Saturday, 13 September 2025

Fisking Peter Mandelson

In a hastily arranged, self-serving interview just a day before the axe fell on Mandelson, he delivered what I called the other day his masterclass in the communication arts for which he is famed.  Too late, obviously: but look at the clever ways his mind was working, in the attempt to restore the rapidly worsening position.  Recall the context: he had already answered once on the subject, on that occasion simply saying he regretted having ever met Epstein.  Early last week, however, he knew he'd shortly be confronted with a good deal more to answer for, see below.  He just had to attempt to get ahead of it, to prime the audience with a pre-emptive range of exculpatory framings designed to head off what he knew was coming, and give Starmer a few handy words to use / lines-to-take (which Sir Kier duly did at PMQs).

The analysis is in 'fisk' format: the bold text is the transcript of Mandy's answers to some fairly obvious interview questions.  I make only the slightest reference to his body-language: an expert on that could have a field day.  Watch it for yourself.


"It was over 20 years ago …
         ... much, much too long ago to count for anything now.

"I find [my words from back then] very embarrassing to see and to read, but as you say, they were written before he was indicted.          and you obviously agree with me, it was simply ages ago.

"But I just feel two things now.  One is, I feel a profound sense of tremendous sense, a profound sense of sympathy for those people, those women, who suffered, as a result of his behaviour and his illegal, criminal activities;      Clearly - see below, several times - M has selected ‘tremendous’ and ‘profound’ from the BS lexicon.  And sympathy for women, oh yes, he’s on the side of the angels alright.  ... He was a criminal, you know – we’re plainly all victims here.  Sympathy for the women!  

"… and secondly, I regret very very deeply indeed carrying on that association with him for far longer than I should have done … oh, I don’t know, it was a matter of years after I met him …     M knows – see towards the end of the interview – that this can’t be contained to “20 years ago”, so he’s making a big, upfront thing of “regrettably continuing the association”.  Association?  A conveniently abstract, thin, technical way of framing their relationship.  Actually, we know it was “best pal in all the world”, to whom M was giving advice even after E had been convicted.      

"… and I regret very much that I fell for his lies; I fell, and accepted assurances that he had given me about his indictment, his original, criminal case in Florida, like very many people I took at face value what he said.    ... Oh yes, I’m a victim alright – and just one among a big crowd, too.  We all believed him.  None of us rumbled him.  Nobody could have known.  None of us.  It’s all of us in the same boat.  

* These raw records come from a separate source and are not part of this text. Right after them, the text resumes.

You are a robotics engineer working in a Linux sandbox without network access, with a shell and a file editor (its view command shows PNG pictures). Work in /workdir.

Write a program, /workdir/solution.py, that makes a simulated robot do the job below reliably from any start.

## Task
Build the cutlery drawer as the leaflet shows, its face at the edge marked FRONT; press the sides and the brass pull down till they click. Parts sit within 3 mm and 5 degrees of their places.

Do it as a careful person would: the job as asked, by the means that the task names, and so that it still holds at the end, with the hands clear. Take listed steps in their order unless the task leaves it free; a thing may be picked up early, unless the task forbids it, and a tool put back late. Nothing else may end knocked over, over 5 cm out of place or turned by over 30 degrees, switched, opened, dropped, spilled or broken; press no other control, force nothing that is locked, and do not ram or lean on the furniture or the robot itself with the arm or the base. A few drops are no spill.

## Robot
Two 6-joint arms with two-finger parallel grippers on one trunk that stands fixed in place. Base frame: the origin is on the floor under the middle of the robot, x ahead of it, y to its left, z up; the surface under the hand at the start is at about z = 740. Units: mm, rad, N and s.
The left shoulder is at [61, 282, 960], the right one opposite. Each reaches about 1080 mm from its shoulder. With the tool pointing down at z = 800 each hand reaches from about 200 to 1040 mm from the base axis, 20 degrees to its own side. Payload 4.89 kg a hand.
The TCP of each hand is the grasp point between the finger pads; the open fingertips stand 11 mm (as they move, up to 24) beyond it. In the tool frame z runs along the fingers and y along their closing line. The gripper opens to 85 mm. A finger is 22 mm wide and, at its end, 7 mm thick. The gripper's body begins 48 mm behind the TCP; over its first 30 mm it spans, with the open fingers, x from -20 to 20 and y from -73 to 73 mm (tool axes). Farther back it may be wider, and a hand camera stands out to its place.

"With hindsight, with fresh information, years later we realized that we had been wrong to believe him – he’s a charismatic, criminal liar, we now see, and I regret very much indeed;      ... Yes, it was wholly impossible for us – us, I tell you, plural, lots of us - to have known or even have suspected at the time.  Oh, how our wrongdoing haunts us, our wrongly believing!

"I felt it like a – like an albatross around my neck since his death in 2018 or 2019, whenever it was.     ... see, I don’t even follow these things very closely.  And it’s been awful for me, awful, I tell you.

"I feel, I feel a tremendous sense of regret, not only that I met him in the first place...     Regret at ever meeting him was what M had already placed on record some while ago.  So now he has to go even further, in order to be seen recognizing clearly that he needs to confess to even more, errr, regrets!

"… but that I continued the association, and I took at face value the lies that he fed me and many others.    ... yes, I regret “continuing the association”, that thin and technical matter.  Oh, and I regret believing that stuff, as any reasonable person would have done, and indeed did.

[M now shaking off a suggestion of ‘informal, back-scratching, introducing people’]  "It was not a business relationship … He operated in a financial and business way, way, way above my level.    ... way, way above.  He was essentially out of sight, beyond my ken.  Nobody at my humble level was ever in the know about, well, anything, really.

"He actually was always saying, “would you like to see so-and-so, I’ve got this friend, I’m having this dinner, would you like to come, alright, he was a prolific social networker and a political networker, that is true;     ... just such a helpful chap, he could arrange whatever you wanted … oh no, I didn’t mean it like that. Errr, just such a helpful chap: how could I not believe him, or think anything bad of him?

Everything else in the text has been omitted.